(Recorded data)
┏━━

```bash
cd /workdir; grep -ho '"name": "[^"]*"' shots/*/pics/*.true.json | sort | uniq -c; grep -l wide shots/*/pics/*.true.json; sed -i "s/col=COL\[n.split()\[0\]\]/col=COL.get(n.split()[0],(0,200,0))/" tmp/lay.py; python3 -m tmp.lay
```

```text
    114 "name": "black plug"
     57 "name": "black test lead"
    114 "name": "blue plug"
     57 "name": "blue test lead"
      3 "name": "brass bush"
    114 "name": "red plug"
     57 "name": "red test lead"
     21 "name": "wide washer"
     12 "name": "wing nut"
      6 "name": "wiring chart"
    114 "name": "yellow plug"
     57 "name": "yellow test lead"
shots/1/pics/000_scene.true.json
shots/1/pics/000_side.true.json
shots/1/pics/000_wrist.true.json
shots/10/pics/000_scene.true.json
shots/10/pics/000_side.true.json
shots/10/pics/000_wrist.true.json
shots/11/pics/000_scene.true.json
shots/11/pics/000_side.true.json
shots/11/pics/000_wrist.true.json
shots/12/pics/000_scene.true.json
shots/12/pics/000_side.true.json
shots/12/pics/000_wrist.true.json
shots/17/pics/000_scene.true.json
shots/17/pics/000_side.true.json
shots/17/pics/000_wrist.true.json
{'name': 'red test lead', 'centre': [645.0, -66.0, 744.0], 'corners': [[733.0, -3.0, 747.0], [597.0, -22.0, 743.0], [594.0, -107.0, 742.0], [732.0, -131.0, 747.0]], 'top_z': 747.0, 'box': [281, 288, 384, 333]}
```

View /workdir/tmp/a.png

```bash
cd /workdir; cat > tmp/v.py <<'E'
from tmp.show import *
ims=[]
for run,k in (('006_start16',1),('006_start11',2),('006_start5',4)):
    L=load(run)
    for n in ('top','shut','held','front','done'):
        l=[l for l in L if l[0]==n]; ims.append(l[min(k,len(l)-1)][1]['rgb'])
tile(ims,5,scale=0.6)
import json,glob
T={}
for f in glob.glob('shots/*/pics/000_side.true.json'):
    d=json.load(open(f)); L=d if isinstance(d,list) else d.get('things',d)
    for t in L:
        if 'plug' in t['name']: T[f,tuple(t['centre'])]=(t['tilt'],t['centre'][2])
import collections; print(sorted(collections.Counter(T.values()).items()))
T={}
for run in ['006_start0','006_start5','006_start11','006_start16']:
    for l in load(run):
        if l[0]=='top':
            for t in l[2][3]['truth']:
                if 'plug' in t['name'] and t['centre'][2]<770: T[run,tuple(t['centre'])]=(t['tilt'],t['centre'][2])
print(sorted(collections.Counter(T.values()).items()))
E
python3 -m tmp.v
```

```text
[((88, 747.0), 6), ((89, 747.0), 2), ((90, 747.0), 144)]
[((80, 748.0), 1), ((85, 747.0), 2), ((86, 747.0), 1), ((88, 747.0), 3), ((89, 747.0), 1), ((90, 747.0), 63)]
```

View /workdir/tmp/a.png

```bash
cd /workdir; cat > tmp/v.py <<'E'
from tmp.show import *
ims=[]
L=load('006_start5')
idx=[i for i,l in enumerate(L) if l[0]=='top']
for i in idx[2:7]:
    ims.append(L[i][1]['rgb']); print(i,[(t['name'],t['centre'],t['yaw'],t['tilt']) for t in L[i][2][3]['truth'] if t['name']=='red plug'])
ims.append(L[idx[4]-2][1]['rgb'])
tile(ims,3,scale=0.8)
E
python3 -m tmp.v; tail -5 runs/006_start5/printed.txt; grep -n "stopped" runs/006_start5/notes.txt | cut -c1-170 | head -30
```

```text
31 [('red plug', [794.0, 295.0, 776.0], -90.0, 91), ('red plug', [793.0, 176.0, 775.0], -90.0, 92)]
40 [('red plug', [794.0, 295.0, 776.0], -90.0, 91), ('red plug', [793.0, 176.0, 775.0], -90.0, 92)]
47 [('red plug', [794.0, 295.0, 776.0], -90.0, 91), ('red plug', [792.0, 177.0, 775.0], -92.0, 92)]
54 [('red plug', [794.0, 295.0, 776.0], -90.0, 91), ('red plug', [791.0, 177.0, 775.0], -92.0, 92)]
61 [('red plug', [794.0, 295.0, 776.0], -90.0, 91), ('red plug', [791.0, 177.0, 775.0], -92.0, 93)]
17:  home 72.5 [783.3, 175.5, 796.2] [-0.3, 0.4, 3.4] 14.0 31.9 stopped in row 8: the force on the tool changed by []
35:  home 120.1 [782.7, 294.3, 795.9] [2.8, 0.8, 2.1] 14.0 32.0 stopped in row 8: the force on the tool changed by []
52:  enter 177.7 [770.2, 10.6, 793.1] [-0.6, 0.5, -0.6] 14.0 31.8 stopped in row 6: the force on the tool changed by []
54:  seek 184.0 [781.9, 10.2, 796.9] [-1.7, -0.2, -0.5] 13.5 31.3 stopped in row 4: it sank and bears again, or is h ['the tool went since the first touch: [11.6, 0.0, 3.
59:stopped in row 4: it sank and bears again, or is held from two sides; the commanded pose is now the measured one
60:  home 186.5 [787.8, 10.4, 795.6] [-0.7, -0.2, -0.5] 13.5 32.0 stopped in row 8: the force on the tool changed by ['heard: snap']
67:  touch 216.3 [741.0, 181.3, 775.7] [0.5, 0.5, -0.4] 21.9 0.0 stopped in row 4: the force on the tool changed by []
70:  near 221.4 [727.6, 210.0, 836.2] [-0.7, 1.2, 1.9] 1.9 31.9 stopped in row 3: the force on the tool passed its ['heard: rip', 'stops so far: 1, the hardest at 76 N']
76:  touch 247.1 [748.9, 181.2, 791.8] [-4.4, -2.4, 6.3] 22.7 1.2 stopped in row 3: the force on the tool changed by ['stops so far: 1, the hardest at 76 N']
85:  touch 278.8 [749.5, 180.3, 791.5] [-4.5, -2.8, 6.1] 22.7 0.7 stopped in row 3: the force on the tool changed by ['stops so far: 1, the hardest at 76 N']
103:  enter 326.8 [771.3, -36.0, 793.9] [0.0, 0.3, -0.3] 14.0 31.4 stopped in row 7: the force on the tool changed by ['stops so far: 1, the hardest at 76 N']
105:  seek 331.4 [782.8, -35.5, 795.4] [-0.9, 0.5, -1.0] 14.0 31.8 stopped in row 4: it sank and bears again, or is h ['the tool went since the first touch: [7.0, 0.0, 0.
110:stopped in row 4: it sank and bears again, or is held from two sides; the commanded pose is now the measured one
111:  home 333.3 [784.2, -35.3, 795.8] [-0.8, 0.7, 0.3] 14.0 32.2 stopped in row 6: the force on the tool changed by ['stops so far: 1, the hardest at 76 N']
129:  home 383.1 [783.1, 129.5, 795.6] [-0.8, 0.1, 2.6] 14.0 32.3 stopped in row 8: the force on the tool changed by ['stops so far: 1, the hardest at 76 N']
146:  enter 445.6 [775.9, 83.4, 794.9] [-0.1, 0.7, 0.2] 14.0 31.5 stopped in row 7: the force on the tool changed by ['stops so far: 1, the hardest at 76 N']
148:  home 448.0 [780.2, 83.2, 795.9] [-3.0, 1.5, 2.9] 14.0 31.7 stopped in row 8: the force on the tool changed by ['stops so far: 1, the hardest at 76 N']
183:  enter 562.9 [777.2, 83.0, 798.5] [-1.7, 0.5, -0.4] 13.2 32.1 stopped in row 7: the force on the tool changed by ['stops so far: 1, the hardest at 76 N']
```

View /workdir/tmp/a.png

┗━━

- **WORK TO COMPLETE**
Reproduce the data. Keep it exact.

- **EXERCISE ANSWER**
```bash
cd /workdir; grep -ho '"name": "[^"]*"' shots/*/pics/*.true.json | sort | uniq -c; grep -l wide shots/*/pics/*.true.json; sed -i "s/col=COL\[n.split()\[0\]\]/col=COL.get(n.split()[0],(0,200,0))/" tmp/lay.py; python3 -m tmp.lay
```

```text
    114 "name": "black plug"
     57 "name": "black test lead"
    114 "name": "blue plug"
     57 "name": "blue test lead"
      3 "name": "brass bush"
    114 "name": "red plug"
     57 "name": "red test lead"
     21 "name": "wide washer"
     12 "name": "wing nut"
      6 "name": "wiring chart"
    114 "name": "yellow plug"
     57 "name": "yellow test lead"
shots/1/pics/000_scene.true.json
shots/1/pics/000_side.true.json
shots/1/pics/000_wrist.true.json
shots/10/pics/000_scene.true.json
shots/10/pics/000_side.true.json
shots/10/pics/000_wrist.true.json
shots/11/pics/000_scene.true.json
shots/11/pics/000_side.true.json
shots/11/pics/000_wrist.true.json
shots/12/pics/000_scene.true.json
shots/12/pics/000_side.true.json
shots/12/pics/000_wrist.true.json
shots/17/pics/000_scene.true.json
shots/17/pics/000_side.true.json
shots/17/pics/000_wrist.true.json
{'name': 'red test lead', 'centre': [645.0, -66.0, 744.0], 'corners': [[733.0, -3.0, 747.0], [597.0, -22.0, 743.0], [594.0, -107.0, 742.0], [732.0, -131.0, 747.0]], 'top_z': 747.0, 'box': [281, 288, 384, 333]}
```

View /workdir/tmp/a.png

```bash
cd /workdir; cat > tmp/v.py <<'E'
from tmp.show import *
ims=[]
for run,k in (('006_start16',1),('006_start11',2),('006_start5',4)):
    L=load(run)
    for n in ('top','shut','held','front','done'):
        l=[l for l in L if l[0]==n]; ims.append(l[min(k,len(l)-1)][1]['rgb'])
tile(ims,5,scale=0.6)
import json,glob
T={}
for f in glob.glob('shots/*/pics/000_side.true.json'):
    d=json.load(open(f)); L=d if isinstance(d,list) else d.get('things',d)
    for t in L:
        if 'plug' in t['name']: T[f,tuple(t['centre'])]=(t['tilt'],t['centre'][2])
import collections; print(sorted(collections.Counter(T.values()).items()))
T={}
for run in ['006_start0','006_start5','006_start11','006_start16']:
    for l in load(run):
        if l[0]=='top':
            for t in l[2][3]['truth']:
                if 'plug' in t['name'] and t['centre'][2]<770: T[run,tuple(t['centre'])]=(t['tilt'],t['centre'][2])
print(sorted(collections.Counter(T.values()).items()))
E
python3 -m tmp.v
```

```text
[((88, 747.0), 6), ((89, 747.0), 2), ((90, 747.0), 144)]
[((80, 748.0), 1), ((85, 747.0), 2), ((86, 747.0), 1), ((88, 747.0), 3), ((89, 747.0), 1), ((90, 747.0), 63)]
```

View /workdir/tmp/a.png

```bash
cd /workdir; cat > tmp/v.py <<'E'
from tmp.show import *
ims=[]
L=load('006_start5')
idx=[i for i,l in enumerate(L) if l[0]=='top']
for i in idx[2:7]:
    ims.append(L[i][1]['rgb']); print(i,[(t['name'],t['centre'],t['yaw'],t['tilt']) for t in L[i][2][3]['truth'] if t['name']=='red plug'])
ims.append(L[idx[4]-2][1]['rgb'])
tile(ims,3,scale=0.8)
E
python3 -m tmp.v; tail -5 runs/006_start5/printed.txt; grep -n "stopped" runs/006_start5/notes.txt | cut -c1-170 | head -30
```

```text
31 [('red plug', [794.0, 295.0, 776.0], -90.0, 91), ('red plug', [793.0, 176.0, 775.0], -90.0, 92)]
40 [('red plug', [794.0, 295.0, 776.0], -90.0, 91), ('red plug', [793.0, 176.0, 775.0], -90.0, 92)]
47 [('red plug', [794.0, 295.0, 776.0], -90.0, 91), ('red plug', [792.0, 177.0, 775.0], -92.0, 92)]
54 [('red plug', [794.0, 295.0, 776.0], -90.0, 91), ('red plug', [791.0, 177.0, 775.0], -92.0, 92)]
61 [('red plug', [794.0, 295.0, 776.0], -90.0, 91), ('red plug', [791.0, 177.0, 775.0], -92.0, 93)]
17:  home 72.5 [783.3, 175.5, 796.2] [-0.3, 0.4, 3.4] 14.0 31.9 stopped in row 8: the force on the tool changed by []
35:  home 120.1 [782.7, 294.3, 795.9] [2.8, 0.8, 2.1] 14.0 32.0 stopped in row 8: the force on the tool changed by []
52:  enter 177.7 [770.2, 10.6, 793.1] [-0.6, 0.5, -0.6] 14.0 31.8 stopped in row 6: the force on the tool changed by []
54:  seek 184.0 [781.9, 10.2, 796.9] [-1.7, -0.2, -0.5] 13.5 31.3 stopped in row 4: it sank and bears again, or is h ['the tool went since the first touch: [11.6, 0.0, 3.
59:stopped in row 4: it sank and bears again, or is held from two sides; the commanded pose is now the measured one
60:  home 186.5 [787.8, 10.4, 795.6] [-0.7, -0.2, -0.5] 13.5 32.0 stopped in row 8: the force on the tool changed by ['heard: snap']
67:  touch 216.3 [741.0, 181.3, 775.7] [0.5, 0.5, -0.4] 21.9 0.0 stopped in row 4: the force on the tool changed by []
70:  near 221.4 [727.6, 210.0, 836.2] [-0.7, 1.2, 1.9] 1.9 31.9 stopped in row 3: the force on the tool passed its ['heard: rip', 'stops so far: 1, the hardest at 76 N']
76:  touch 247.1 [748.9, 181.2, 791.8] [-4.4, -2.4, 6.3] 22.7 1.2 stopped in row 3: the force on the tool changed by ['stops so far: 1, the hardest at 76 N']
85:  touch 278.8 [749.5, 180.3, 791.5] [-4.5, -2.8, 6.1] 22.7 0.7 stopped in row 3: the force on the tool changed by ['stops so far: 1, the hardest at 76 N']
103:  enter 326.8 [771.3, -36.0, 793.9] [0.0, 0.3, -0.3] 14.0 31.4 stopped in row 7: the force on the tool changed by ['stops so far: 1, the hardest at 76 N']
105:  seek 331.4 [782.8, -35.5, 795.4] [-0.9, 0.5, -1.0] 14.0 31.8 stopped in row 4: it sank and bears again, or is h ['the tool went since the first touch: [7.0, 0.0, 0.
110:stopped in row 4: it sank and bears again, or is held from two sides; the commanded pose is now the measured one
111:  home 333.3 [784.2, -35.3, 795.8] [-0.8, 0.7, 0.3] 14.0 32.2 stopped in row 6: the force on the tool changed by ['stops so far: 1, the hardest at 76 N']
129:  home 383.1 [783.1, 129.5, 795.6] [-0.8, 0.1, 2.6] 14.0 32.3 stopped in row 8: the force on the tool changed by ['stops so far: 1, the hardest at 76 N']
146:  enter 445.6 [775.9, 83.4, 794.9] [-0.1, 0.7, 0.2] 14.0 31.5 stopped in row 7: the force on the tool changed by ['stops so far: 1, the hardest at 76 N']
148:  home 448.0 [780.2, 83.2, 795.9] [-3.0, 1.5, 2.9] 14.0 31.7 stopped in row 8: the force on the tool changed by ['stops so far: 1, the hardest at 76 N']
183:  enter 562.9 [777.2, 83.0, 798.5] [-1.7, 0.5, -0.4] 13.2 32.1 stopped in row 7: the force on the tool changed by ['stops so far: 1, the hardest at 76 N']
```

View /workdir/tmp/a.png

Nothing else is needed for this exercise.